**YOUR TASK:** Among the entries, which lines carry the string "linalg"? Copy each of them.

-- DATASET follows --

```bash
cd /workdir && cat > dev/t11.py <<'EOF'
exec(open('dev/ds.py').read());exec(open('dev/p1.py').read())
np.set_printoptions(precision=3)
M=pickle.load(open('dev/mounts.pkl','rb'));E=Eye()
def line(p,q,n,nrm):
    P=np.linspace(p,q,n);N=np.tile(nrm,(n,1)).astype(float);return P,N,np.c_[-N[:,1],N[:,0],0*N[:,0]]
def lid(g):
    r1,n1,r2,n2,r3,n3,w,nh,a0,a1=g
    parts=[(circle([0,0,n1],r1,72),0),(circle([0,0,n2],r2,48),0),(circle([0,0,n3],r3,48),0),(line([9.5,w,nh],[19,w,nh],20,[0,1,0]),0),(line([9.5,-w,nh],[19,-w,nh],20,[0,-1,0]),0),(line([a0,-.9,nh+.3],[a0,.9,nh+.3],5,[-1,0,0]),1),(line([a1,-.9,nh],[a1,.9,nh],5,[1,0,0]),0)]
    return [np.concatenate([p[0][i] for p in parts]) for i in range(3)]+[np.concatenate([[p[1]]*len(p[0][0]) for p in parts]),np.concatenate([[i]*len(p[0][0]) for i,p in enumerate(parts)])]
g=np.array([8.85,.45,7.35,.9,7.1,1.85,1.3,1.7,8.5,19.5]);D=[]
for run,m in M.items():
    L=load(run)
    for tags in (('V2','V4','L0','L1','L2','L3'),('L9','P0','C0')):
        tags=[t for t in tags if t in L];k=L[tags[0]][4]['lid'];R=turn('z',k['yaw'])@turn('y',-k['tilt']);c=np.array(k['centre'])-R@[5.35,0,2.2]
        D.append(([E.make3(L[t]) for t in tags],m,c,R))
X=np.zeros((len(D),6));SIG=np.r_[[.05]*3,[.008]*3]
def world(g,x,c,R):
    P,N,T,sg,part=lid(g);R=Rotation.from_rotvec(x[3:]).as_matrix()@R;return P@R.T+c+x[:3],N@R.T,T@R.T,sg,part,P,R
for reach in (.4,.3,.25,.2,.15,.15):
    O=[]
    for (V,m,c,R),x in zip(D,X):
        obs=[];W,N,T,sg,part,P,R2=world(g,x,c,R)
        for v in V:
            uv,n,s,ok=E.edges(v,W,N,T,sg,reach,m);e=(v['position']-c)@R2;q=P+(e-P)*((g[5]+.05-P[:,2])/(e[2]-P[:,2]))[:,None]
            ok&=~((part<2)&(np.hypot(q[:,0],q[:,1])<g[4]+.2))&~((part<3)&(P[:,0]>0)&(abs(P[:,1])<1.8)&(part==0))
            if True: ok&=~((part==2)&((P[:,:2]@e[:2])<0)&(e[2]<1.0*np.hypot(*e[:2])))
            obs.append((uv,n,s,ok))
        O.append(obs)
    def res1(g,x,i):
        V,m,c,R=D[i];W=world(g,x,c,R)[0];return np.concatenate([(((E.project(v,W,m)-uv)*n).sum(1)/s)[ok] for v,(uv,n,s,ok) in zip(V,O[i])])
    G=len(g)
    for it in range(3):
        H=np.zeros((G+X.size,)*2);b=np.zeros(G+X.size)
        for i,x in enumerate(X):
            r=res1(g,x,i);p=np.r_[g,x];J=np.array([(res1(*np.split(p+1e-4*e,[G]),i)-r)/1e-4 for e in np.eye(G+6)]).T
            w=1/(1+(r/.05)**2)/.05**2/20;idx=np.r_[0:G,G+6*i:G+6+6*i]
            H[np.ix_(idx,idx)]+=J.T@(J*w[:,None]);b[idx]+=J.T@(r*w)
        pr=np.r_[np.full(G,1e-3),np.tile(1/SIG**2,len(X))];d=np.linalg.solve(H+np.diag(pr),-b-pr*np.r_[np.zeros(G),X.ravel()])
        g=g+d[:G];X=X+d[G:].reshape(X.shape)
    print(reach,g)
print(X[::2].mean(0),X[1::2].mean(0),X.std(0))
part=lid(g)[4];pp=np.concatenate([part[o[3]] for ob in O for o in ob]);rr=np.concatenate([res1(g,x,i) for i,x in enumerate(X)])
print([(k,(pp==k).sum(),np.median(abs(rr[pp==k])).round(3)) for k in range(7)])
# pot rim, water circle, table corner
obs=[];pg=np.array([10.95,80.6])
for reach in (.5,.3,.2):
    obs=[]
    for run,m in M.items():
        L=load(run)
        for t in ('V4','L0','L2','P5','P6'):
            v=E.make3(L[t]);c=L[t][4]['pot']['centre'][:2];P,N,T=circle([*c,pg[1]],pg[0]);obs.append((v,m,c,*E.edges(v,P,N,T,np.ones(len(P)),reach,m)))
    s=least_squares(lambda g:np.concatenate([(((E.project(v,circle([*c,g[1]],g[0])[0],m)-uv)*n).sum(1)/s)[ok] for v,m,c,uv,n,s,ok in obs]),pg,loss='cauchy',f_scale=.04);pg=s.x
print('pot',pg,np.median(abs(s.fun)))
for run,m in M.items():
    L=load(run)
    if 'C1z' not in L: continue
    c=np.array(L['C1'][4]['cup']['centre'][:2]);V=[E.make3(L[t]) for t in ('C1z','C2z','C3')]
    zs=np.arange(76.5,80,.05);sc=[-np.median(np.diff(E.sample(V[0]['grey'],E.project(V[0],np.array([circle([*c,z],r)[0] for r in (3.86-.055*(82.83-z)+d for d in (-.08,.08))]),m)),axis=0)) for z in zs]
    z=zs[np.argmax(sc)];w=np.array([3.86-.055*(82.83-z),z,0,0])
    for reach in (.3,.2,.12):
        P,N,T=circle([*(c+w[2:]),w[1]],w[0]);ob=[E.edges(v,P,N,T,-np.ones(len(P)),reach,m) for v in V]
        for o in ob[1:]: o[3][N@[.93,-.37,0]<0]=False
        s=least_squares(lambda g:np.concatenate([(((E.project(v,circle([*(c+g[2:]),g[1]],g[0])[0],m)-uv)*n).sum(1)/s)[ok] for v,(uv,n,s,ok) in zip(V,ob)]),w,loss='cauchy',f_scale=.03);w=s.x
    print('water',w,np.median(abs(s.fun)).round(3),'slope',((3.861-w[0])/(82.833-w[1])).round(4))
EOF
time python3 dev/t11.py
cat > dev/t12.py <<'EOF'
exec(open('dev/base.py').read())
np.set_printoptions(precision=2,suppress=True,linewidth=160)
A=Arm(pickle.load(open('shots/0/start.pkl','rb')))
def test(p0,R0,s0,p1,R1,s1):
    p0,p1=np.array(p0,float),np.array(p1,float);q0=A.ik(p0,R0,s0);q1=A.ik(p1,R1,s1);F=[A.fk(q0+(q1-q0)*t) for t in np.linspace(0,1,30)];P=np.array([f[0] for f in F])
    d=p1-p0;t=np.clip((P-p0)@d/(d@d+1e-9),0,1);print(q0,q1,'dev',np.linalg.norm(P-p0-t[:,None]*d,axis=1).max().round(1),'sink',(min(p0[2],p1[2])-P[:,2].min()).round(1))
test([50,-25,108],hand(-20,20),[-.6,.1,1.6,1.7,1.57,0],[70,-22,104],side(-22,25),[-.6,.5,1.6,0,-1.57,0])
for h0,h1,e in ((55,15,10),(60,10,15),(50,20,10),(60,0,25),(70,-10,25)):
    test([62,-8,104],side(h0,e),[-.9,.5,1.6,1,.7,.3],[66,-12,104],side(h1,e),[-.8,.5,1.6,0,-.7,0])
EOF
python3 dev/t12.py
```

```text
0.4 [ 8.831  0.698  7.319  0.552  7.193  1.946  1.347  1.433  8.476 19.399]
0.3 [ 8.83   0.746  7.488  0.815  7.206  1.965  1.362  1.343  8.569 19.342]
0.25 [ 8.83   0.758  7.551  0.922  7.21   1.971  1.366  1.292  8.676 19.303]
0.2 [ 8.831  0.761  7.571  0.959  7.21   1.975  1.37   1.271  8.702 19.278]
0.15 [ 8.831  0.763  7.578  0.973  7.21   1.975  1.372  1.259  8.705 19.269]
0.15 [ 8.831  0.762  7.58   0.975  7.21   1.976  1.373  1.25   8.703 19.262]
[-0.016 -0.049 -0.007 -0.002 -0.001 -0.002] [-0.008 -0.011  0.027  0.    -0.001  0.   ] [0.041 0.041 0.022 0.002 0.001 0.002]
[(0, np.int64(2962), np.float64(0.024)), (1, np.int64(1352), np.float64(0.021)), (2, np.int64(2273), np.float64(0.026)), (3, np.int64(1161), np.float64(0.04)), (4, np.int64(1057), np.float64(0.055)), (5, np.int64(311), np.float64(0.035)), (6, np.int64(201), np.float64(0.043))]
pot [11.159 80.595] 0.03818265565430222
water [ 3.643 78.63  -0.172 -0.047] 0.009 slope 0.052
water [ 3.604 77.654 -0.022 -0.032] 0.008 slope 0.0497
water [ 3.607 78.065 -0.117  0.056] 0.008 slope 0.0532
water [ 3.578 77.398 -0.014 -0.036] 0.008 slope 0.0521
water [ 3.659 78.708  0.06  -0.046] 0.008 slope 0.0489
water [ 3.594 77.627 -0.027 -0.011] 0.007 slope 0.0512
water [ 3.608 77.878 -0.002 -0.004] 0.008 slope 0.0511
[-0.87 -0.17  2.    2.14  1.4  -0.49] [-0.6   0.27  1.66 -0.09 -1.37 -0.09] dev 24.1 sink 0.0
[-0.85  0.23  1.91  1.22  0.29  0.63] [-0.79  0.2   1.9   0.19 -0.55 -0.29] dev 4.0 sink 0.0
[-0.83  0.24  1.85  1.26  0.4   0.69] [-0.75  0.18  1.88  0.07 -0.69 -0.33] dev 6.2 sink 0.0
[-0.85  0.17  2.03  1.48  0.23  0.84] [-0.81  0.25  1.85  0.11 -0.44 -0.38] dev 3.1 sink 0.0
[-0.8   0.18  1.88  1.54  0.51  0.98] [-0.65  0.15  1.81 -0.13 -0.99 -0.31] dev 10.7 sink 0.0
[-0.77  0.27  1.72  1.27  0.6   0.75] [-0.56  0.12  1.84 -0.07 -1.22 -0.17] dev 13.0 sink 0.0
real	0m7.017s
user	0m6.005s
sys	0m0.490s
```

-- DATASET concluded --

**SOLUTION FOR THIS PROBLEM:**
        pr=np.r_[np.full(G,1e-3),np.tile(1/SIG**2,len(X))];d=np.linalg.solve(H+np.diag(pr),-b-pr*np.r_[np.zeros(G),X.ravel()])
    d=p1-p0;t=np.clip((P-p0)@d/(d@d+1e-9),0,1);print(q0,q1,'dev',np.linalg.norm(P-p0-t[:,None]*d,axis=1).max().round(1),'sink',(min(p0[2],p1[2])-P[:,2].min()).round(1))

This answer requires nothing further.